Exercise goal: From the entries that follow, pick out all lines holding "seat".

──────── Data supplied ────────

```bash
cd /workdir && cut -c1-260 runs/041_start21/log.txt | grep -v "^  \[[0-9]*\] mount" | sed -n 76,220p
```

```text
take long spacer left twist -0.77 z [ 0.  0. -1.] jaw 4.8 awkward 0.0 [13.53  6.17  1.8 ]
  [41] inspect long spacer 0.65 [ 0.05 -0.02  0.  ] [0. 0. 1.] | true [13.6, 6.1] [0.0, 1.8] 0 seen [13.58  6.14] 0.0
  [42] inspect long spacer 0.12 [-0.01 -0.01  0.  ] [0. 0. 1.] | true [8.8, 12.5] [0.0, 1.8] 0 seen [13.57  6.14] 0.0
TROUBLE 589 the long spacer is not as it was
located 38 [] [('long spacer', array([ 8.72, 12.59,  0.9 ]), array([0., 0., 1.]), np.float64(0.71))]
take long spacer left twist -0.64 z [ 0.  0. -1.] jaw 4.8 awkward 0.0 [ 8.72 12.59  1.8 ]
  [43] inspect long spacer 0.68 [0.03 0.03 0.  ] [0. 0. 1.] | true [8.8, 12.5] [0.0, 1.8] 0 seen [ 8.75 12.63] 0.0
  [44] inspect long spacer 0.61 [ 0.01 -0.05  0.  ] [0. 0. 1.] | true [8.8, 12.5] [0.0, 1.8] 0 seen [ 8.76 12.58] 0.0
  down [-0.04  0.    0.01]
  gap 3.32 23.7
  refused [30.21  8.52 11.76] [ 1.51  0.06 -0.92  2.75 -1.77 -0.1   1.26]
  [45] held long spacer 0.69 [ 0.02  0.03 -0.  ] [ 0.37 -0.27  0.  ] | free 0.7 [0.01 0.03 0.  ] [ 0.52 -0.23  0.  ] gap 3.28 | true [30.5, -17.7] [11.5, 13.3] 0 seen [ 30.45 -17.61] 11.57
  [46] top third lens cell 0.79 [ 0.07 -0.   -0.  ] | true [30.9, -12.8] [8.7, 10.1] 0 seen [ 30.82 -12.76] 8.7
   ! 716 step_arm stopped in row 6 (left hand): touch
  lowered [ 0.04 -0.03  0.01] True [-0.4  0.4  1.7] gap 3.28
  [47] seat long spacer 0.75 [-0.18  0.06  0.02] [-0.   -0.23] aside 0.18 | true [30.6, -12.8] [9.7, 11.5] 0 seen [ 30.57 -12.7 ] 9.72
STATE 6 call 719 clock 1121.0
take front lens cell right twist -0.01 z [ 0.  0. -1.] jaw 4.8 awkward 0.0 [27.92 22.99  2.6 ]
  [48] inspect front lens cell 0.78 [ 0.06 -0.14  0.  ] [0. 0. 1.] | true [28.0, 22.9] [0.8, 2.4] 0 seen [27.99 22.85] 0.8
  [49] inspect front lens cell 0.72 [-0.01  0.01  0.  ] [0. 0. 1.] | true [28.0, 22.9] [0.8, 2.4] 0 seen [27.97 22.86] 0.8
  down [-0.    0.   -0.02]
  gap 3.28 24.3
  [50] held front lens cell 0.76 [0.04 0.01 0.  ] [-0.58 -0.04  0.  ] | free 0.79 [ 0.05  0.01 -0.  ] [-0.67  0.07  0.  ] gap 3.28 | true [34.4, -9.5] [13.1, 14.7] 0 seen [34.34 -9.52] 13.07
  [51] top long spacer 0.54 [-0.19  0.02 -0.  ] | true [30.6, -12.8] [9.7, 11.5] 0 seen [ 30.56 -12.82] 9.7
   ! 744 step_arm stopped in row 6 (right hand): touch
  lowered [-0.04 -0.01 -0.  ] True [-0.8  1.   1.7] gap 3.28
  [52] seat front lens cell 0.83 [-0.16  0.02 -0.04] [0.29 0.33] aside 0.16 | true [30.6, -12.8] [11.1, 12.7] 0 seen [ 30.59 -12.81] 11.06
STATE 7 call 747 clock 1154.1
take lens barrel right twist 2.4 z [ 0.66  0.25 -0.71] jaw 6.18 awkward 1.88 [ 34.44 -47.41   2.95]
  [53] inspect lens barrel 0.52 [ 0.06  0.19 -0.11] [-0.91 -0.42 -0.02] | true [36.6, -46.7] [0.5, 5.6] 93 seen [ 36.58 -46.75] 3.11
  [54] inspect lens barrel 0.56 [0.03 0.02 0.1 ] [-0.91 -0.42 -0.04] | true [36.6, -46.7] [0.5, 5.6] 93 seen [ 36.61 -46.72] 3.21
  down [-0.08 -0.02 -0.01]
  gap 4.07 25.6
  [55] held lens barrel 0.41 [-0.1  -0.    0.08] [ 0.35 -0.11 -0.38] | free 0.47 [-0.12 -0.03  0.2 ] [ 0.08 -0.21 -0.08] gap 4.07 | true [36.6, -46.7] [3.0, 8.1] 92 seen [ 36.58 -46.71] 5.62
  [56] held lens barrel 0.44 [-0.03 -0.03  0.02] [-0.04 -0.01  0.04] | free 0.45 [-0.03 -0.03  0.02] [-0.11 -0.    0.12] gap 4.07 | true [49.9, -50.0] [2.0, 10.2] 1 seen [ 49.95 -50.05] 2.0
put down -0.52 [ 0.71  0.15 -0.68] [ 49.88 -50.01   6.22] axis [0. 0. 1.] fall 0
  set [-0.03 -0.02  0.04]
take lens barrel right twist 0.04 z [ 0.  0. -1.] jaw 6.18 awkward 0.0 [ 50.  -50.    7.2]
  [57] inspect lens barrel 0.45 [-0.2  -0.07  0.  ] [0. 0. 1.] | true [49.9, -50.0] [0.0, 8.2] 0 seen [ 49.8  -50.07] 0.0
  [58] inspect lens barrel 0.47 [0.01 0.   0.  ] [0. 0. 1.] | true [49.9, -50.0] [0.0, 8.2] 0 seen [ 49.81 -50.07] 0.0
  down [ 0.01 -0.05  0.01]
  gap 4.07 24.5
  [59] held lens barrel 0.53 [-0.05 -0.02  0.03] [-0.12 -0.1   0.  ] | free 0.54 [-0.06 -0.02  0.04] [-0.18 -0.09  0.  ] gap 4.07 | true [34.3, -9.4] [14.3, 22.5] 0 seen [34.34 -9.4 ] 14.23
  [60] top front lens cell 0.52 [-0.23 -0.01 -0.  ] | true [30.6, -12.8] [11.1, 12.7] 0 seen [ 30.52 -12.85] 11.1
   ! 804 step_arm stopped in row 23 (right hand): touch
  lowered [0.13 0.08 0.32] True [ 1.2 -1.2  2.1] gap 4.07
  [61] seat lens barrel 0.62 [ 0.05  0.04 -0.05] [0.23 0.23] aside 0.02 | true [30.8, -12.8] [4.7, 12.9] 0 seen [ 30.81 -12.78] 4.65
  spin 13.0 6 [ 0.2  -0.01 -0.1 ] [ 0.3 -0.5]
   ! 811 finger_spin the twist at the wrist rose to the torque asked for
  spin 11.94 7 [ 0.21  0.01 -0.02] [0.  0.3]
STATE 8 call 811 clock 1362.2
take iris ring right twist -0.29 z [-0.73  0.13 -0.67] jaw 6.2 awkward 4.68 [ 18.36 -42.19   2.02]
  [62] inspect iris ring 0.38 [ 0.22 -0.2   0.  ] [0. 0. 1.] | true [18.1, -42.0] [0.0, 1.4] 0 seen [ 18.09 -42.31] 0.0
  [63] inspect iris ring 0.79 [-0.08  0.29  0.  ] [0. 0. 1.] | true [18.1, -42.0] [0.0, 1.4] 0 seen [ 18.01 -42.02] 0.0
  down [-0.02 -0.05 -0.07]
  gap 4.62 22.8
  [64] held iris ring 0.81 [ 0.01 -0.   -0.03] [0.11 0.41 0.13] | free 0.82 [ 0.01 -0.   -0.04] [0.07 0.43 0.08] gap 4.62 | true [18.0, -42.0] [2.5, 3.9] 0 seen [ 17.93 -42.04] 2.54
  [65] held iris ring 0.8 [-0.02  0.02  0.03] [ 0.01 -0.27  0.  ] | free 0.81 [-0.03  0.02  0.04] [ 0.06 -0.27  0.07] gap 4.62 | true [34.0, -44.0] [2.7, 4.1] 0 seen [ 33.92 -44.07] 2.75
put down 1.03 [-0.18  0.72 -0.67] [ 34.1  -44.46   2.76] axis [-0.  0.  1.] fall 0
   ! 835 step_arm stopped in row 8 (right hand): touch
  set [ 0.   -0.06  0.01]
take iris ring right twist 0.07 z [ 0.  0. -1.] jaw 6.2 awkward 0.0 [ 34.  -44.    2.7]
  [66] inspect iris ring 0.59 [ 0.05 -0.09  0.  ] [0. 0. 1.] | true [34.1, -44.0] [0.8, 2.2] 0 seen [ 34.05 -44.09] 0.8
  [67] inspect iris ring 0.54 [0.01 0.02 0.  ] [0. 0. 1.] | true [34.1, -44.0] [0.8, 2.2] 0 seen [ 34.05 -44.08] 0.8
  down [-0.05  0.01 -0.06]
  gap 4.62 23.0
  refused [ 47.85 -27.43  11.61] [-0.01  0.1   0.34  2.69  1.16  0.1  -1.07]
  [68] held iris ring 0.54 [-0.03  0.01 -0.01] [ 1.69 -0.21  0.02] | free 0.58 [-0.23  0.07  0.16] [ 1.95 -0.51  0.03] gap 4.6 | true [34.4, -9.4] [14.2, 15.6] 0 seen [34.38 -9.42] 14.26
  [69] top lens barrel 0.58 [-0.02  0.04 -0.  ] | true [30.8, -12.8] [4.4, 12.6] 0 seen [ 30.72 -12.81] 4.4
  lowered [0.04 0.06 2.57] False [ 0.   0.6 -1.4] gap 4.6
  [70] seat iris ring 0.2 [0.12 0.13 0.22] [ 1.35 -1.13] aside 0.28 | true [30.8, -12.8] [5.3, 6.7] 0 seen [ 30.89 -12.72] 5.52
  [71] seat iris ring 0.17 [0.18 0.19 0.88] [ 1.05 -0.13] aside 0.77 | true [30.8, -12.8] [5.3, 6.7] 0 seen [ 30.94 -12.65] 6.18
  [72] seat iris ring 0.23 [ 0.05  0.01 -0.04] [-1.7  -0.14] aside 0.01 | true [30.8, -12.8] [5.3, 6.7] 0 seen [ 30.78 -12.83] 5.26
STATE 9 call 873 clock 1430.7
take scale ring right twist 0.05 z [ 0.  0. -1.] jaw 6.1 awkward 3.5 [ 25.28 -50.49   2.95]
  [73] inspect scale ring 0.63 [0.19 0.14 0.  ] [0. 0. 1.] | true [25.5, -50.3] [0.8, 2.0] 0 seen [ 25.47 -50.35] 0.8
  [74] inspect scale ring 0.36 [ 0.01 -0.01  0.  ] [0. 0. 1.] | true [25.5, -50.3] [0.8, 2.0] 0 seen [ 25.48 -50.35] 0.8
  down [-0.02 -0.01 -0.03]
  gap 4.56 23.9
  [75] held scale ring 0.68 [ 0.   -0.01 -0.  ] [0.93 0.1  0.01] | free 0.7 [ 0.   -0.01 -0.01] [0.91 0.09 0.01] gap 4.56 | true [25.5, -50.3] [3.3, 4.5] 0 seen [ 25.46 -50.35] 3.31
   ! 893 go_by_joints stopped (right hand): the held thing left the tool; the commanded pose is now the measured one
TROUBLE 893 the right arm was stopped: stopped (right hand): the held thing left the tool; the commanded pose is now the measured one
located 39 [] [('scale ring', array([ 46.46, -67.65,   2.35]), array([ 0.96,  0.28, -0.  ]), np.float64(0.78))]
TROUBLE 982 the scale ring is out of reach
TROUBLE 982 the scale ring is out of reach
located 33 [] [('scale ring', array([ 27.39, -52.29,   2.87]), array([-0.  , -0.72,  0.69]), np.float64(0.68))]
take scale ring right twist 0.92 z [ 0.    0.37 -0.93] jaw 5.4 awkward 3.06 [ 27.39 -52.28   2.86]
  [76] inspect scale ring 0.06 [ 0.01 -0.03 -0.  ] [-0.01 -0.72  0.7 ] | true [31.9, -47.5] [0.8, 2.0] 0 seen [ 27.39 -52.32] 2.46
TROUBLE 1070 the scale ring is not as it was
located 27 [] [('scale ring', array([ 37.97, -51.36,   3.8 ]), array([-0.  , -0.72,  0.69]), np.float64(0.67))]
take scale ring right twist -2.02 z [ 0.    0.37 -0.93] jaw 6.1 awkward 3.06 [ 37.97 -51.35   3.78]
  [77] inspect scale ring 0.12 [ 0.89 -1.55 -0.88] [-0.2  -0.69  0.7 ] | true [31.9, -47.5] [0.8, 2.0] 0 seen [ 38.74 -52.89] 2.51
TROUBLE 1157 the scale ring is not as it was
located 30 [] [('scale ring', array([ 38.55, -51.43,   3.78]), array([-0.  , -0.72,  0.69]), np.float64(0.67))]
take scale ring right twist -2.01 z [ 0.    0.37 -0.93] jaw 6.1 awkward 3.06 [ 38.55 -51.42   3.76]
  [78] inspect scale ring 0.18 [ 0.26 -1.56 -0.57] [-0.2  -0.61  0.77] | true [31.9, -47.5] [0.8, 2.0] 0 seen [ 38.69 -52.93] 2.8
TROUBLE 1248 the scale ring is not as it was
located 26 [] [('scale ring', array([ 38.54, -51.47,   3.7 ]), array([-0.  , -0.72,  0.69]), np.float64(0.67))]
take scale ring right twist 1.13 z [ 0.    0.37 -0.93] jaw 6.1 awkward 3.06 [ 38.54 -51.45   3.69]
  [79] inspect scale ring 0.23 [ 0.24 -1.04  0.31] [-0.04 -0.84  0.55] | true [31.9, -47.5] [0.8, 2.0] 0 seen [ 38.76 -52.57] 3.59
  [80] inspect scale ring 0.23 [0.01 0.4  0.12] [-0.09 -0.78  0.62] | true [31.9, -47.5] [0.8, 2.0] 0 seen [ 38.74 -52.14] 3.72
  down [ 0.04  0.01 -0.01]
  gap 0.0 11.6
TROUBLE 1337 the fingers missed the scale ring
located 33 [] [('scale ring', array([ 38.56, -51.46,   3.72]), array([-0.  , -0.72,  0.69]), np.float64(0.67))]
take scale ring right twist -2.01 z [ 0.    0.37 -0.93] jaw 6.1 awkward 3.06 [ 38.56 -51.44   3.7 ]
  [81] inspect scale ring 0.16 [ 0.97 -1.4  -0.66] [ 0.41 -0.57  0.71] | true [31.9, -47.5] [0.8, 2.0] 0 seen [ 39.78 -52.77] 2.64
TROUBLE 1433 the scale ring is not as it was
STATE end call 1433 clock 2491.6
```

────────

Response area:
  [47] seat long spacer 0.75 [-0.18  0.06  0.02] [-0.   -0.23] aside 0.18 | true [30.6, -12.8] [9.7, 11.5] 0 seen [ 30.57 -12.7 ] 9.72
  [52] seat front lens cell 0.83 [-0.16  0.02 -0.04] [0.29 0.33] aside 0.16 | true [30.6, -12.8] [11.1, 12.7] 0 seen [ 30.59 -12.81] 11.06
  [61] seat lens barrel 0.62 [ 0.05  0.04 -0.05] [0.23 0.23] aside 0.02 | true [30.8, -12.8] [4.7, 12.9] 0 seen [ 30.81 -12.78] 4.65
  [70] seat iris ring 0.2 [0.12 0.13 0.22] [ 1.35 -1.13] aside 0.28 | true [30.8, -12.8] [5.3, 6.7] 0 seen [ 30.89 -12.72] 5.52
  [71] seat iris ring 0.17 [0.18 0.19 0.88] [ 1.05 -0.13] aside 0.77 | true [30.8, -12.8] [5.3, 6.7] 0 seen [ 30.94 -12.65] 6.18
  [72] seat iris ring 0.23 [ 0.05  0.01 -0.04] [-1.7  -0.14] aside 0.01 | true [30.8, -12.8] [5.3, 6.7] 0 seen [ 30.78 -12.83] 5.26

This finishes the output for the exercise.